Here’s some commentary to amplify and fortify some of the points in one of James’ recent posts, the thrust of which is that software vendors (and, we’d assume, projects) need to reject feature requests more often. On the topic of Agile, he adds:

Perhaps we should add this sniff test to the smell of agile – you can tell an organisation is agile when development teams can reject feature requests.

Here’s to adding “developers can say no” to the smells. I’ll toast to that later tonight during cocktail hour 😉

Now, the other oder in this smell is:

Developers know the market(s) the software is selling into.

This is one of my top 3 dead horses in Agile and Software Development. I’ve labeld the train of thought “The MBA Programmer” and “Good Enough Software Development” both of which are pretty lame, though I like the second. In fact, it’s one of the main topics Charles and I started off the DrunkAndRetired.com podcast with two years ago.

Bozo Bits from Both Sides

Let’s put it another way: developers rightly scoff at “marketing people” giving them technical requirements that the marketing people clearly know nothing about. “We need some WIDGETS in this dashboard! Like in MyFaceSpacr! (Want to connect in LinkedIn?) That’s totally a MUST and ranked as 1.1.0.1! Can you get that in?! OK, I’m off to an IMPORTANT meeting with a ‘customer‘! See ya in 3 months! (“Marketing people” are always busier than you and excited about what they’re saying!)
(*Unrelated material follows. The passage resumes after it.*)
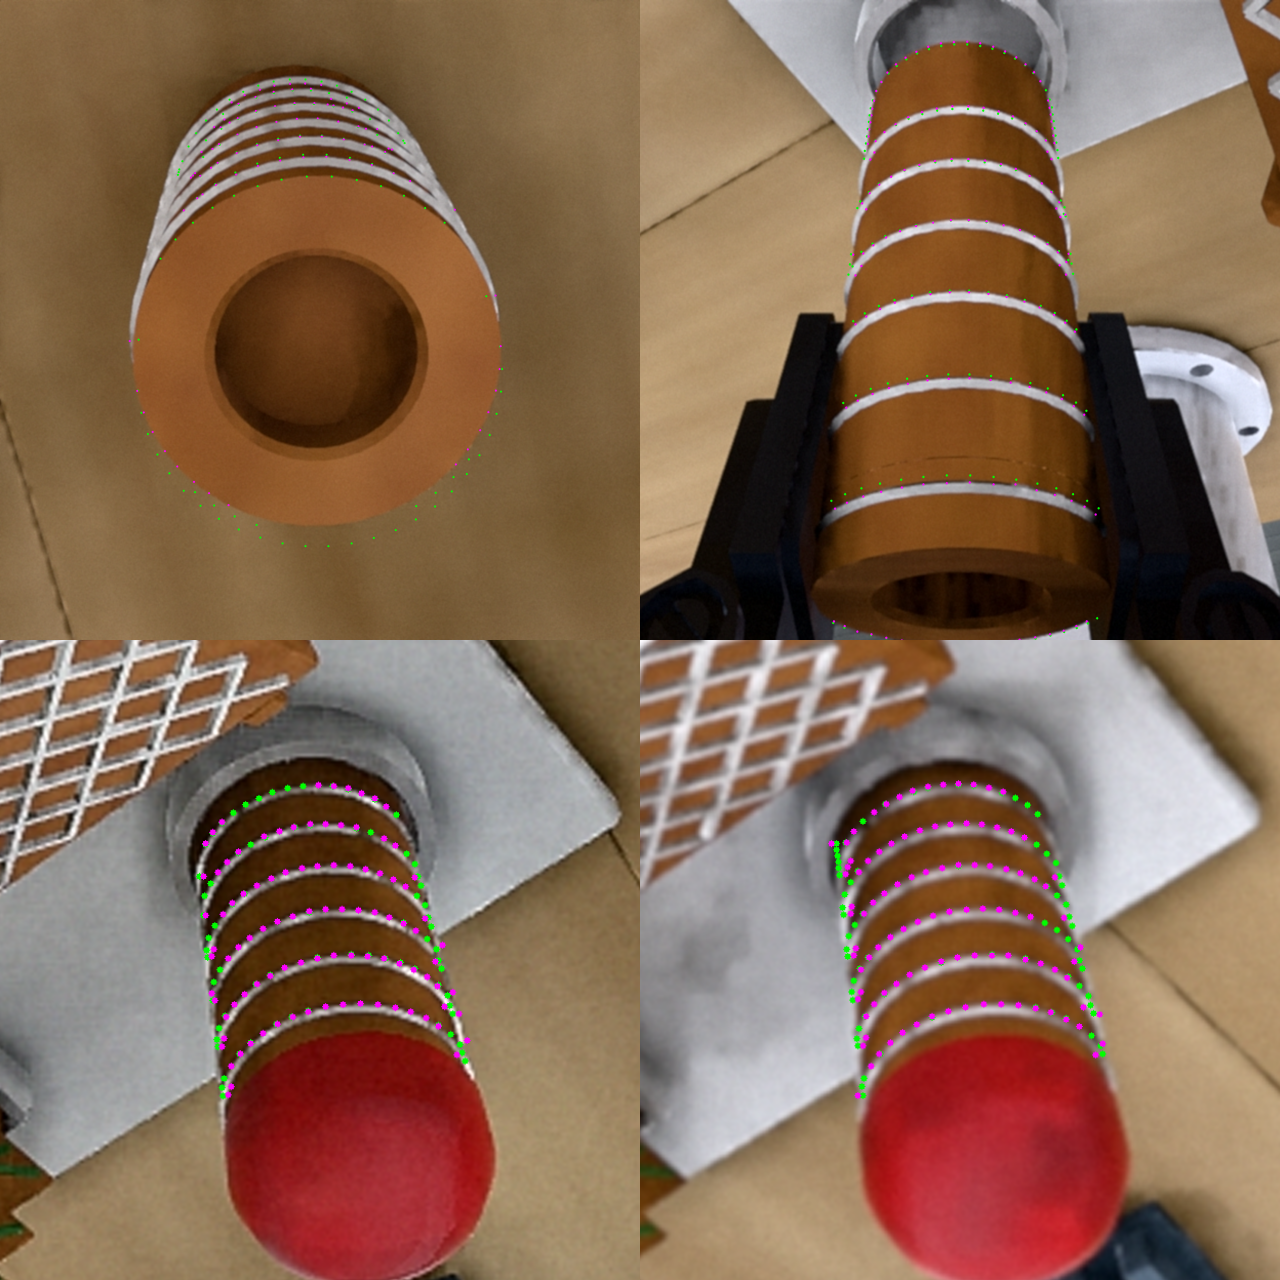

Similarly, the afore mentioned marketing person would hit DELETE ready-pronto if a developer emailed them something like, “customers are demanding round-trip oriented process audit controls for PRINCESS2 compliance. we gotta have that in. <eom> p.s. I am in ur SOX drawer complyin’ with yer lerws.” (“developers” are always corny and eschew the shift key after periods.)
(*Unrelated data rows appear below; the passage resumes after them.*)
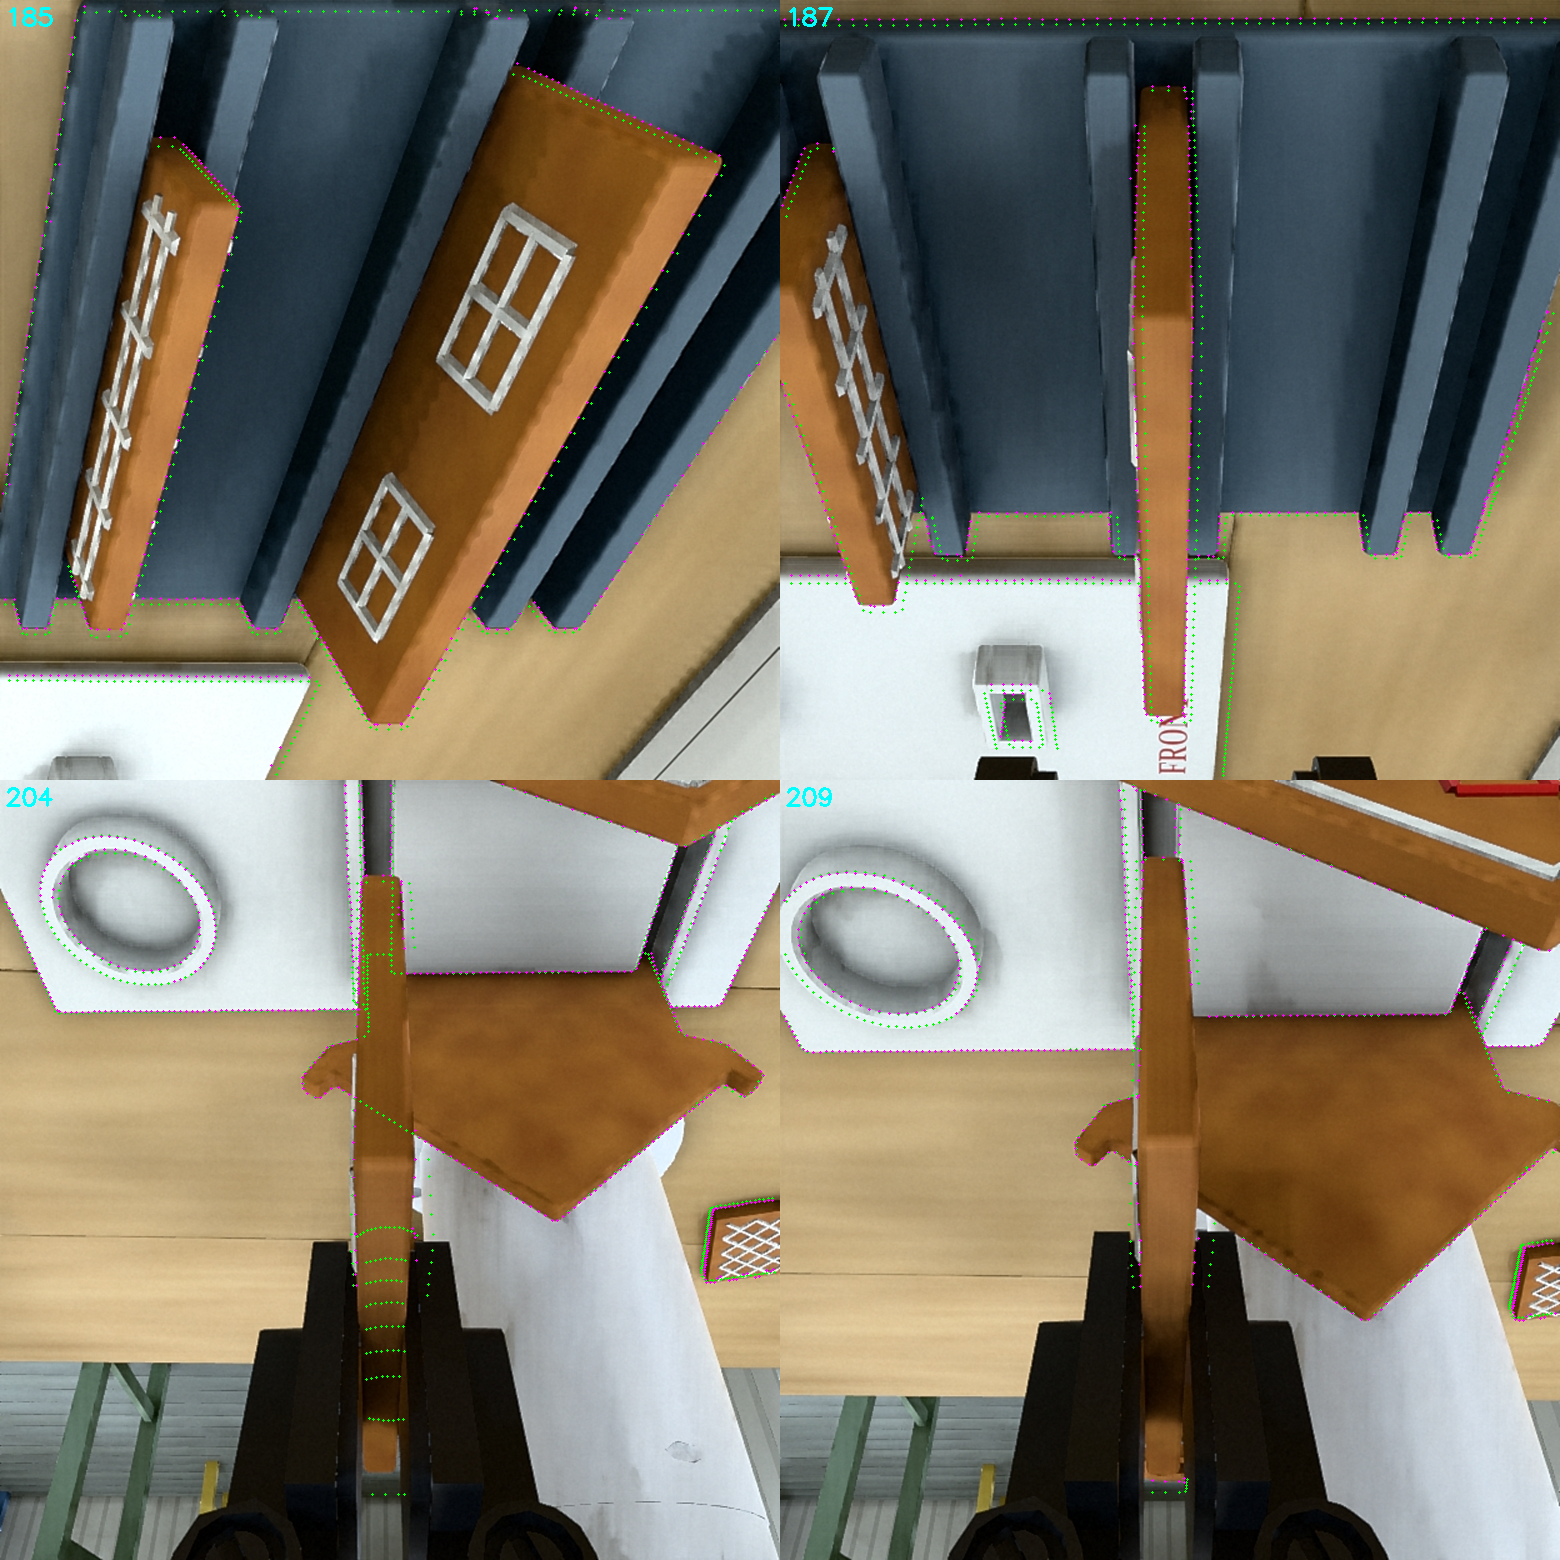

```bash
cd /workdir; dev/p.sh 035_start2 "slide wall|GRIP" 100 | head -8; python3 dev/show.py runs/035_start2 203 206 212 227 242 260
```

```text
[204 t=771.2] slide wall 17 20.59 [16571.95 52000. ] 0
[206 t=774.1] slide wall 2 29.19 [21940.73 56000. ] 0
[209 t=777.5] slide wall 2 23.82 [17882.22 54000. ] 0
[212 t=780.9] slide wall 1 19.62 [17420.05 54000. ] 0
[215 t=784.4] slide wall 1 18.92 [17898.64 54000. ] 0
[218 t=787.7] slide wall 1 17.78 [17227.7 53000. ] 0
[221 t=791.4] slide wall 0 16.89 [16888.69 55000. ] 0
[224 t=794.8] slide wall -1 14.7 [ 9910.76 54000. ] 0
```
That is, when running a split house — developers and marketing — if one side of the house says something dumb to the other, the bozo bit gets flipped and duct-taped in place. An activated bozo bit destroys any hopes of doing Agile to the fullest. Oddly enough, it seems like the bozo bit works well in a “Waterfall” world: there’s no reason to make decisions based on bozo bit flippedness. You just do what the spec says, <eom>, kitty cat.

Know Your Frienemy

Obviously, each side in a split house needs to spend more time honing their trade/craft/passion/money-maker –software development and delivery vs. marketing and selling software — otherwise, why have a split house? That said, each side needs both a working technical and a marketing understanding of the software if they’re going to talk with each other without thinking “this [code monkey|marketroid] is an IDIOT! I don’t have to listen to them.”

In my view, much, attention in Agile-think is spent on making the afore mentioned marketroids work closer and better with the code monkeys. The need is usually great and justified. But, often equally needed is an understanding and betterment in the other direction. Otherwise, how can the developers justifiably or even know when to Get Real and say “no”?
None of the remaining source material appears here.